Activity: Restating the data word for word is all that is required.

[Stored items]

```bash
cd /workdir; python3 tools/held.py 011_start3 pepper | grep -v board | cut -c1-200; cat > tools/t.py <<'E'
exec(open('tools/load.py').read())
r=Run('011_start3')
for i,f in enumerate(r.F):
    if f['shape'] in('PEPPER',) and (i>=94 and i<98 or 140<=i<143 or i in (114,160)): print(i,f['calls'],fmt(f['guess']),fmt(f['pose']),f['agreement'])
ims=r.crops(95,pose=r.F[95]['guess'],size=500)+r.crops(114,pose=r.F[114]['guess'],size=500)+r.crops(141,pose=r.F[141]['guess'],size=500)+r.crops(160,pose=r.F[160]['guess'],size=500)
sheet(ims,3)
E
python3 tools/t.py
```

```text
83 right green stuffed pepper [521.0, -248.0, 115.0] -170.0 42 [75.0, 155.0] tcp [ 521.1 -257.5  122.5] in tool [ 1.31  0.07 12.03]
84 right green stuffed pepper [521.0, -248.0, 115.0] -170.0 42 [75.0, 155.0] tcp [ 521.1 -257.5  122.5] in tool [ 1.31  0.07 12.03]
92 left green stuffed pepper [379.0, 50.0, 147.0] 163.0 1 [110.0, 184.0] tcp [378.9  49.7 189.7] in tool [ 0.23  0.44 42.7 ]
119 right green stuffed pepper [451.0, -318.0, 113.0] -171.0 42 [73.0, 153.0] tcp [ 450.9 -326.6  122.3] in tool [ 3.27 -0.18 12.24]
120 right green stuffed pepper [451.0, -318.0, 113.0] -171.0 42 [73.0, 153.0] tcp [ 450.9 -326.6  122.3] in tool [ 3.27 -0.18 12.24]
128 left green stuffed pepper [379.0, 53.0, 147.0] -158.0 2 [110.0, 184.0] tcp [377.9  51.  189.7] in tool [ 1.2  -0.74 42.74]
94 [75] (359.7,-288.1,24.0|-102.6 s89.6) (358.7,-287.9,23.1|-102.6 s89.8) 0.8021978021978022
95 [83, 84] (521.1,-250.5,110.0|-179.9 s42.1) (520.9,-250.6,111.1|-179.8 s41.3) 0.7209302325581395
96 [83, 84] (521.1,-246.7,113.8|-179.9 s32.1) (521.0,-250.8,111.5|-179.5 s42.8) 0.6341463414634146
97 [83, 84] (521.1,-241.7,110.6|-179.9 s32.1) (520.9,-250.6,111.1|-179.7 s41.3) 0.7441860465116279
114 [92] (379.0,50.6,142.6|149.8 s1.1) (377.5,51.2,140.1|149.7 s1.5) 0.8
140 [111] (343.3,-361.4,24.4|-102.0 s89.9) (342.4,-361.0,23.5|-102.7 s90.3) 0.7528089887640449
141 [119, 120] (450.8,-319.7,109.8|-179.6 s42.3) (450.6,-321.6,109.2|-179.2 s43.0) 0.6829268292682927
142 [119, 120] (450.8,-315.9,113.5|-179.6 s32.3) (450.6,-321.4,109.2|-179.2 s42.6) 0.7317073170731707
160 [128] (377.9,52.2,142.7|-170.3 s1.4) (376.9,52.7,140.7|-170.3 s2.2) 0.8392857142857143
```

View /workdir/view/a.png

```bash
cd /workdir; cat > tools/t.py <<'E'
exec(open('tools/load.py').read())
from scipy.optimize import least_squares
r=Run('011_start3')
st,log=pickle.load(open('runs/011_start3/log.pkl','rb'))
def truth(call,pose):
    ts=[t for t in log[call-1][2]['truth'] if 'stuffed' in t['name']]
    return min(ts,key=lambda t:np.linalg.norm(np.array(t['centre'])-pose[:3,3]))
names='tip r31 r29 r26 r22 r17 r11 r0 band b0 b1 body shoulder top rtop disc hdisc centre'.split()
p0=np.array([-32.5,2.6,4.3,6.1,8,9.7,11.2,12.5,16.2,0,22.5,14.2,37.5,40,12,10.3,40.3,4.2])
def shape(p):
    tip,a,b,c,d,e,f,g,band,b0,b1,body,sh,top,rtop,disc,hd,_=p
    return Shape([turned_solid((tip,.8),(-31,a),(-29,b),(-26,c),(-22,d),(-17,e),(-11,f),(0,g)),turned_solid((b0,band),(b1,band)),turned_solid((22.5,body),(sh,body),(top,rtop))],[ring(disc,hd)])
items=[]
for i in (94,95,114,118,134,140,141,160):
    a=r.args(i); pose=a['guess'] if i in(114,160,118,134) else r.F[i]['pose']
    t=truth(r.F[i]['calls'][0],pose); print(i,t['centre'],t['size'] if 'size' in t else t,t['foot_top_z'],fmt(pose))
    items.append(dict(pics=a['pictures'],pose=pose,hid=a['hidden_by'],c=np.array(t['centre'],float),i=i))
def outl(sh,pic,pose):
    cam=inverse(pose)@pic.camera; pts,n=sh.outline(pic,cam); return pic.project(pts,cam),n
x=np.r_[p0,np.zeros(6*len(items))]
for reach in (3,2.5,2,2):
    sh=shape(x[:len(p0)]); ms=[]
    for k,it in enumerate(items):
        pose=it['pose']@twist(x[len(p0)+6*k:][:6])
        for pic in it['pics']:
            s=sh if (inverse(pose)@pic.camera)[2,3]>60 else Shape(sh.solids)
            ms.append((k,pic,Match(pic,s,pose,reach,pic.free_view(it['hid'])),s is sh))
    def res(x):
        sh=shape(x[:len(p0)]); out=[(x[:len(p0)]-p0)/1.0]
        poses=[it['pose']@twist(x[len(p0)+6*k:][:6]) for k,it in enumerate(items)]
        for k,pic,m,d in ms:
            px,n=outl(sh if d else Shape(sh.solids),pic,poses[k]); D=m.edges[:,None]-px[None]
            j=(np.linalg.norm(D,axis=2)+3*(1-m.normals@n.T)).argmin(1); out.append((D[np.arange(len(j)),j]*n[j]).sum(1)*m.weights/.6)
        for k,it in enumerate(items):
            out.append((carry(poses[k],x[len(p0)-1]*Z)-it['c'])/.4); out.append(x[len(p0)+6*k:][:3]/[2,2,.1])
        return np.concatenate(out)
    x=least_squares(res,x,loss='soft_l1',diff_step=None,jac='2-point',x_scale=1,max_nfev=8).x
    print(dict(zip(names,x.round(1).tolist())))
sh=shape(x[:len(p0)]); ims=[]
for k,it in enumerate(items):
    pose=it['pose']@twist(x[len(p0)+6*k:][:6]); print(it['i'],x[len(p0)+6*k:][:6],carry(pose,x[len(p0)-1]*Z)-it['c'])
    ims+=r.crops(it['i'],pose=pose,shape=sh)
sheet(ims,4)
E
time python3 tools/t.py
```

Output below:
```bash
cd /workdir; python3 tools/held.py 011_start3 pepper | grep -v board | cut -c1-200; cat > tools/t.py <<'E'
exec(open('tools/load.py').read())
r=Run('011_start3')
for i,f in enumerate(r.F):
    if f['shape'] in('PEPPER',) and (i>=94 and i<98 or 140<=i<143 or i in (114,160)): print(i,f['calls'],fmt(f['guess']),fmt(f['pose']),f['agreement'])
ims=r.crops(95,pose=r.F[95]['guess'],size=500)+r.crops(114,pose=r.F[114]['guess'],size=500)+r.crops(141,pose=r.F[141]['guess'],size=500)+r.crops(160,pose=r.F[160]['guess'],size=500)
sheet(ims,3)
E
python3 tools/t.py
```

```text
83 right green stuffed pepper [521.0, -248.0, 115.0] -170.0 42 [75.0, 155.0] tcp [ 521.1 -257.5  122.5] in tool [ 1.31  0.07 12.03]
84 right green stuffed pepper [521.0, -248.0, 115.0] -170.0 42 [75.0, 155.0] tcp [ 521.1 -257.5  122.5] in tool [ 1.31  0.07 12.03]
92 left green stuffed pepper [379.0, 50.0, 147.0] 163.0 1 [110.0, 184.0] tcp [378.9  49.7 189.7] in tool [ 0.23  0.44 42.7 ]
119 right green stuffed pepper [451.0, -318.0, 113.0] -171.0 42 [73.0, 153.0] tcp [ 450.9 -326.6  122.3] in tool [ 3.27 -0.18 12.24]
120 right green stuffed pepper [451.0, -318.0, 113.0] -171.0 42 [73.0, 153.0] tcp [ 450.9 -326.6  122.3] in tool [ 3.27 -0.18 12.24]
128 left green stuffed pepper [379.0, 53.0, 147.0] -158.0 2 [110.0, 184.0] tcp [377.9  51.  189.7] in tool [ 1.2  -0.74 42.74]
94 [75] (359.7,-288.1,24.0|-102.6 s89.6) (358.7,-287.9,23.1|-102.6 s89.8) 0.8021978021978022
95 [83, 84] (521.1,-250.5,110.0|-179.9 s42.1) (520.9,-250.6,111.1|-179.8 s41.3) 0.7209302325581395
96 [83, 84] (521.1,-246.7,113.8|-179.9 s32.1) (521.0,-250.8,111.5|-179.5 s42.8) 0.6341463414634146
97 [83, 84] (521.1,-241.7,110.6|-179.9 s32.1) (520.9,-250.6,111.1|-179.7 s41.3) 0.7441860465116279
114 [92] (379.0,50.6,142.6|149.8 s1.1) (377.5,51.2,140.1|149.7 s1.5) 0.8
140 [111] (343.3,-361.4,24.4|-102.0 s89.9) (342.4,-361.0,23.5|-102.7 s90.3) 0.7528089887640449
141 [119, 120] (450.8,-319.7,109.8|-179.6 s42.3) (450.6,-321.6,109.2|-179.2 s43.0) 0.6829268292682927
142 [119, 120] (450.8,-315.9,113.5|-179.6 s32.3) (450.6,-321.4,109.2|-179.2 s42.6) 0.7317073170731707
160 [128] (377.9,52.2,142.7|-170.3 s1.4) (376.9,52.7,140.7|-170.3 s2.2) 0.8392857142857143
```

View /workdir/view/a.png

```bash
cd /workdir; cat > tools/t.py <<'E'
exec(open('tools/load.py').read())
from scipy.optimize import least_squares
r=Run('011_start3')
st,log=pickle.load(open('runs/011_start3/log.pkl','rb'))
def truth(call,pose):
    ts=[t for t in log[call-1][2]['truth'] if 'stuffed' in t['name']]
    return min(ts,key=lambda t:np.linalg.norm(np.array(t['centre'])-pose[:3,3]))
names='tip r31 r29 r26 r22 r17 r11 r0 band b0 b1 body shoulder top rtop disc hdisc centre'.split()
p0=np.array([-32.5,2.6,4.3,6.1,8,9.7,11.2,12.5,16.2,0,22.5,14.2,37.5,40,12,10.3,40.3,4.2])
def shape(p):
    tip,a,b,c,d,e,f,g,band,b0,b1,body,sh,top,rtop,disc,hd,_=p
    return Shape([turned_solid((tip,.8),(-31,a),(-29,b),(-26,c),(-22,d),(-17,e),(-11,f),(0,g)),turned_solid((b0,band),(b1,band)),turned_solid((22.5,body),(sh,body),(top,rtop))],[ring(disc,hd)])
items=[]
for i in (94,95,114,118,134,140,141,160):
    a=r.args(i); pose=a['guess'] if i in(114,160,118,134) else r.F[i]['pose']
    t=truth(r.F[i]['calls'][0],pose); print(i,t['centre'],t['size'] if 'size' in t else t,t['foot_top_z'],fmt(pose))
    items.append(dict(pics=a['pictures'],pose=pose,hid=a['hidden_by'],c=np.array(t['centre'],float),i=i))
def outl(sh,pic,pose):
    cam=inverse(pose)@pic.camera; pts,n=sh.outline(pic,cam); return pic.project(pts,cam),n
x=np.r_[p0,np.zeros(6*len(items))]
for reach in (3,2.5,2,2):
    sh=shape(x[:len(p0)]); ms=[]
    for k,it in enumerate(items):
        pose=it['pose']@twist(x[len(p0)+6*k:][:6])
        for pic in it['pics']:
            s=sh if (inverse(pose)@pic.camera)[2,3]>60 else Shape(sh.solids)
            ms.append((k,pic,Match(pic,s,pose,reach,pic.free_view(it['hid'])),s is sh))
    def res(x):
        sh=shape(x[:len(p0)]); out=[(x[:len(p0)]-p0)/1.0]
        poses=[it['pose']@twist(x[len(p0)+6*k:][:6]) for k,it in enumerate(items)]
        for k,pic,m,d in ms:
            px,n=outl(sh if d else Shape(sh.solids),pic,poses[k]); D=m.edges[:,None]-px[None]
            j=(np.linalg.norm(D,axis=2)+3*(1-m.normals@n.T)).argmin(1); out.append((D[np.arange(len(j)),j]*n[j]).sum(1)*m.weights/.6)
        for k,it in enumerate(items):
            out.append((carry(poses[k],x[len(p0)-1]*Z)-it['c'])/.4); out.append(x[len(p0)+6*k:][:3]/[2,2,.1])
        return np.concatenate(out)
    x=least_squares(res,x,loss='soft_l1',diff_step=None,jac='2-point',x_scale=1,max_nfev=8).x
    print(dict(zip(names,x.round(1).tolist())))
sh=shape(x[:len(p0)]); ims=[]
for k,it in enumerate(items):
    pose=it['pose']@twist(x[len(p0)+6*k:][:6]); print(it['i'],x[len(p0)+6*k:][:6],carry(pose,x[len(p0)-1]*Z)-it['c'])
    ims+=r.crops(it['i'],pose=pose,shape=sh)
sheet(ims,4)
E
time python3 tools/t.py
```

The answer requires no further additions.